S&P 500 closes at another record on strong US growth data

The Wall Street S&P 500 benchmark hit another all-time high, and commodities rebounded Thursday after the U.S. government announced the highest rate of growth in the first three months of the year since 1984.

The 0.7% rise in the S&P 500 stock index took it above the record close it achieved just two days ago, extending the rally by a year.

Strong economic growth data in the United States also pushed up the cost of raw materials. Copper traded on the London Metal Exchange above $ 10,000 a tonne, levels not seen since 2011. Brent crude, the international oil marker, gained 1.9 percent to $ 68.56 a barrel .

According to US Department of Commerce data released Thursday, the US economy grew by an annualized rate of 6.4% in the first quarter, beating the forecasts of economists polled by Reuters, who had predicted a gain of 6.1%.
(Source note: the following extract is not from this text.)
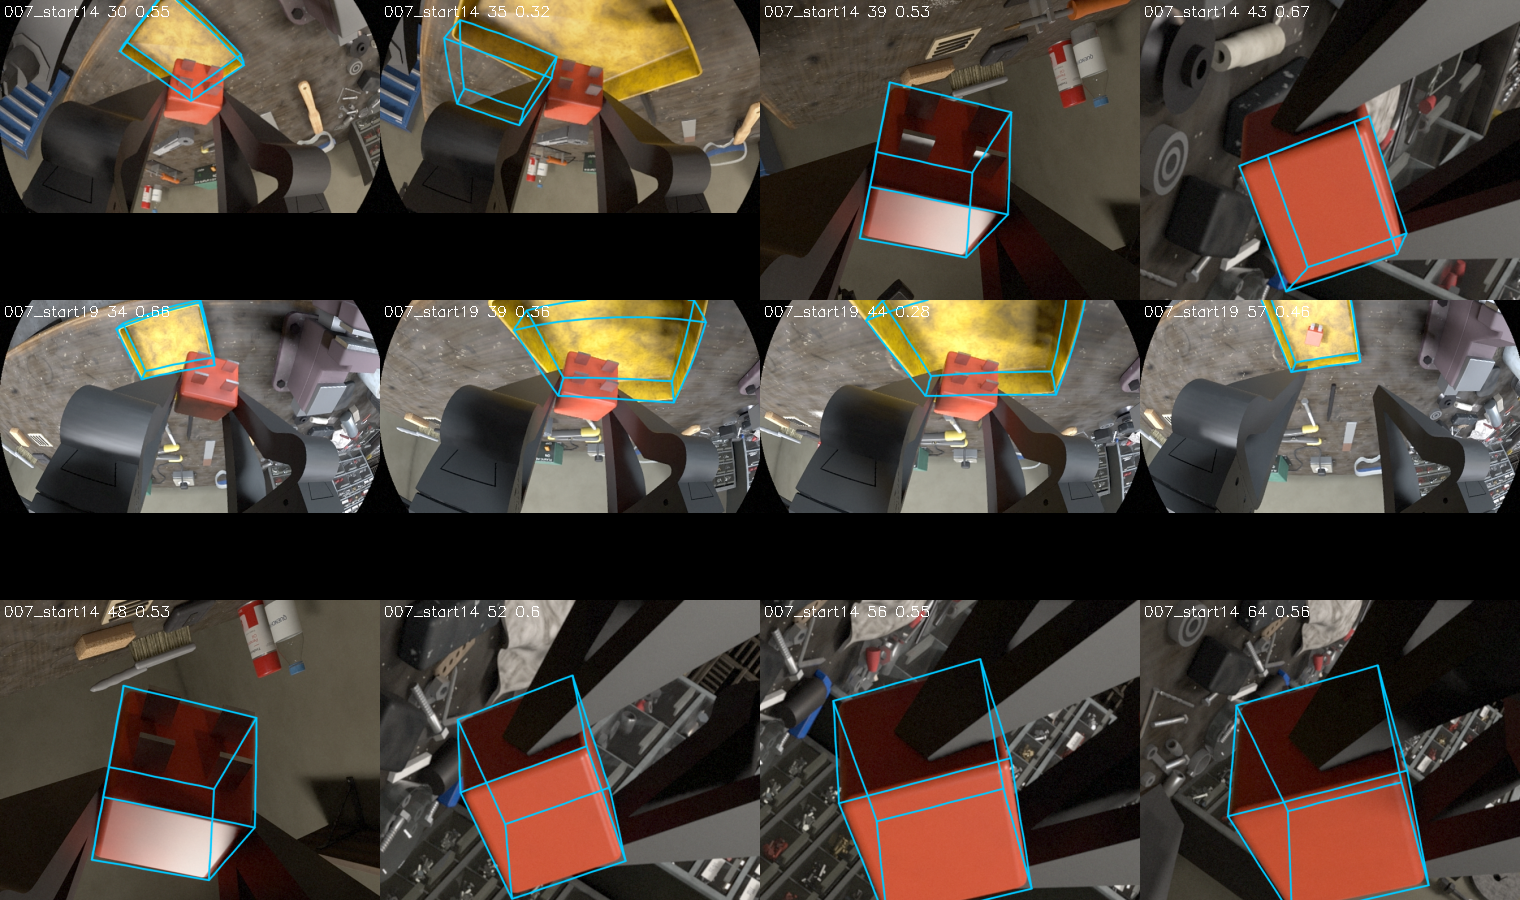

In addition to being the strongest first quarter in nearly 40 years, it was the second-fastest growth of all quarters in the United States since 2003.

The data showed the economy was aided by government action, boosted by billions of dollars in federal stimulus spending and the country’s central bank continuing to signal that it will maintain significant support for monetary policy.

The Federal Reserve said on Wednesday that economic activity and employment indicators had strengthened, but the continued fragility of the labor market made it too early to withdraw its $ 120 billion in bond purchases. monthly which boosted financial markets throughout the pandemic.

Tech stocks lagged other sectors, with the high tech Nasdaq Composite index rising just 0.2% and below its all-time high as rising Treasury yields dampened corporate valuations growth.

The 10-year US Treasury yield climbed 0.03 percentage point to 1.64%, as the price of debt declined. Rapid economic growth in the United States has fueled bets on higher inflation, which is eroding fixed-rate yields.

A higher 10-year yield also tends to punish long-term growth stocks, such as tech companies, by increasing the opportunity cost of holding stocks in companies that don’t pay generous dividends.

Apple reported double-digit quarterly sales growth in an earnings report released Wednesday after trade in New York closed, while Facebook reported an increase in ad revenue.

Shamik Dhar, chief global economist at BNY Mellon, warned that while this first quarter performance was strong, he did not expect tech stocks to continue to rally as global economies reopened from lockdowns and that investors were turning away from the winners of the pandemic.

“You might see the tech indices supported for a while, but basically the story is the one that sustains cyclical businesses,” Dhar said, referring to companies such as power producers and manufacturers whose fortunes is linked to economic growth.

The dollar index, which measures the currency against those of trading partners, has been flattering, hovering around its lowest since early March.

The pound sterling climbed 0.1 percent against the dollar to close to the level of $ 1.40 last reached in early March.

As the recovery in the United States accelerates, traders expected economic progress driven by the deployment of vaccines in regions that have been slower to emerge from the pandemic, such as Europe, said Kristen Macleod , Co-Director of Global Currency Sales at Barclays.

“The dollar tends to perform well when the United States is by far the leader in global growth,” she said.

The euro was stable against the dollar on Thursday at $ 1.2128, but has gained 3.3 percent against the greenback so far this month. “It’s not that Europe is going to roar ahead, but we realized that people had gotten too bearish,” Macleod said.